Y a sus espaldas, Renato hablaba y hablaba. ¿De qué hablaba? Del gobierno, de la secta o logia o mafia religiosa que controlaba ministerios estratégicos de la dictadura de Onganía, y de lo mal que iba todo en la Argentina, de las películas censuradas, de los frigoríficos que quebraban, del estado de sitio, en fin, un deprimente repaso de la actualidad nacional y local dirigido a sus padres y la tía.
Renato y la tía vivían en este departamentito, ¿o apartamentito?, mejor dicho, en este estudio diminuto. Él ya lo alquilaba antes de casarse, de cuando todavia vivía con sus padres, y lo usaba para dar clases particulares a los estudiantes de Filosofía y Letras, porque el estudio se encontraba muy cerca de la facultad, en pleno centro. Y que estaban en pleno centro lo confirmaban los gritos de acera a acera, el bramido del tráfico pausado por el semáforo de la esquina, los portazos de los taxis, el zumbido de la chinchilla de neón de la peletería de enfrente: la banda sonora callejera que subía y se fundía con la charla de los mayores en un confuso ruido de fondo del cual el chico se abstraía gracias a las fascinantes imágenes de los libros. Desde la ventana abierta a su derecha, Renato había presenciado el Rosariazo en vivo y en directo, le contaba a sus cuñados cuando venían de visita con el hijo a rastras. Ahí a la vuelta, en la galería comercial –su índice señalaba la pared norte de la pequeña sala de estar– la policía había disparado en la frente al estudiante Bello...
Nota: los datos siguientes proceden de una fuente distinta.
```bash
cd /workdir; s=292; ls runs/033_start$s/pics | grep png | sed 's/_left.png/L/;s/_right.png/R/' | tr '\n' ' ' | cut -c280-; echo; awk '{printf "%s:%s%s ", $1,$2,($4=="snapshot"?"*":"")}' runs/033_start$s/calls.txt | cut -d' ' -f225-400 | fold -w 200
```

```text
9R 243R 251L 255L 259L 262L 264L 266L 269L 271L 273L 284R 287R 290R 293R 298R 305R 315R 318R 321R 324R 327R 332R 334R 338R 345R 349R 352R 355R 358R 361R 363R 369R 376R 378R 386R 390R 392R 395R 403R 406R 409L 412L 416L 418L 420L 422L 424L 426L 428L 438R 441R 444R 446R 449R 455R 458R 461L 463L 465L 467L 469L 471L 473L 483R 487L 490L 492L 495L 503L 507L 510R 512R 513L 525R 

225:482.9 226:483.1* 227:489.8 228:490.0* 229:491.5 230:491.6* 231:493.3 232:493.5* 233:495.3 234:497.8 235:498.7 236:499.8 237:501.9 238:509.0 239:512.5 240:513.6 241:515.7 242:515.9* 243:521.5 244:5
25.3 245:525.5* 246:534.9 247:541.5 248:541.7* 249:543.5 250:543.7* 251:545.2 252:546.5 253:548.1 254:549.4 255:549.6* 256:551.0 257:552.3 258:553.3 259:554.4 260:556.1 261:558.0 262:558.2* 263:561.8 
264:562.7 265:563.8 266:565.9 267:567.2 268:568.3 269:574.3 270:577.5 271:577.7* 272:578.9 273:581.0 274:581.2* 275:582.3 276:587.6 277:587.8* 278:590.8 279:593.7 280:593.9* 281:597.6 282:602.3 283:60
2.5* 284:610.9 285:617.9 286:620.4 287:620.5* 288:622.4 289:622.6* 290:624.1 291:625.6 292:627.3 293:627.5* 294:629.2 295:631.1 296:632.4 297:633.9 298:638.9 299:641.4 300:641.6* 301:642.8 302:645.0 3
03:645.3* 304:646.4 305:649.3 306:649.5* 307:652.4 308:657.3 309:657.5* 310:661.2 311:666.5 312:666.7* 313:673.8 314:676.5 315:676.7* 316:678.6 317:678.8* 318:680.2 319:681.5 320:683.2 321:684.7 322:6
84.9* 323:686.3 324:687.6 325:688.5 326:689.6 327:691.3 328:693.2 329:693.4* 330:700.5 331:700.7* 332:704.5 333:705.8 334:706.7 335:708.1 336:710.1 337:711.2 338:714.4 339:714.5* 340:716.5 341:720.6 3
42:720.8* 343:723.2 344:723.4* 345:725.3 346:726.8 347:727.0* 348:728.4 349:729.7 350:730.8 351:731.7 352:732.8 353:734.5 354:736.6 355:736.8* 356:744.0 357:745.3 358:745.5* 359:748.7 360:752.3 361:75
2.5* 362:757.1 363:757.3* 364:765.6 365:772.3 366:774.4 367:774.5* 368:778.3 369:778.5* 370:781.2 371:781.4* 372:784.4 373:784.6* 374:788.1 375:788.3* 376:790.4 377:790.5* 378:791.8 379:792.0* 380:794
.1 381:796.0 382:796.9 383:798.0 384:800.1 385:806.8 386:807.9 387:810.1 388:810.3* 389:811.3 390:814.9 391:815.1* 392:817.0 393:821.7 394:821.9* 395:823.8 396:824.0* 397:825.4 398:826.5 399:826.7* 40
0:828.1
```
El estudio se había transmutado en nido conyugal sin perder su aspecto original. Por todos los rincones se alzaban montañas de periódicos que amarilleaban. El mobiliario seguía limitándose a un juego de sillones y sofá donde se sentaban las visitas, una mesa plegable pegada a la pared con la Olivetti portátil en un costado y, en una esquina, un voluminoso mueble biblioteca de color blanco que llegaba hasta el techo. A menudo, al escueto conjunto se añadía un tendedero con calzoncillos y camisetas secándose, una estructura que tenía la mala costumbre de apoyar uno de sus caños contra la sien de la tía cuando se sentaba en el sillón, por lo que ésta se veía obligada a empujar discretamente la armazón sin perder el hilo de la conversación. El escaso espacio libre era aprovechado por el sobrino para sentarse en el suelo, en desesperada búsqueda de algo con lo que entretenerse en ese apartamentito demasiado parecido al cuchitril de la familia de Libertad, la amiga de Mafalda, cuyas andanzas se contaban en las Siete Días apiladas sobre una banqueta, entre fascículos del Centro Editor y suplementos literarios.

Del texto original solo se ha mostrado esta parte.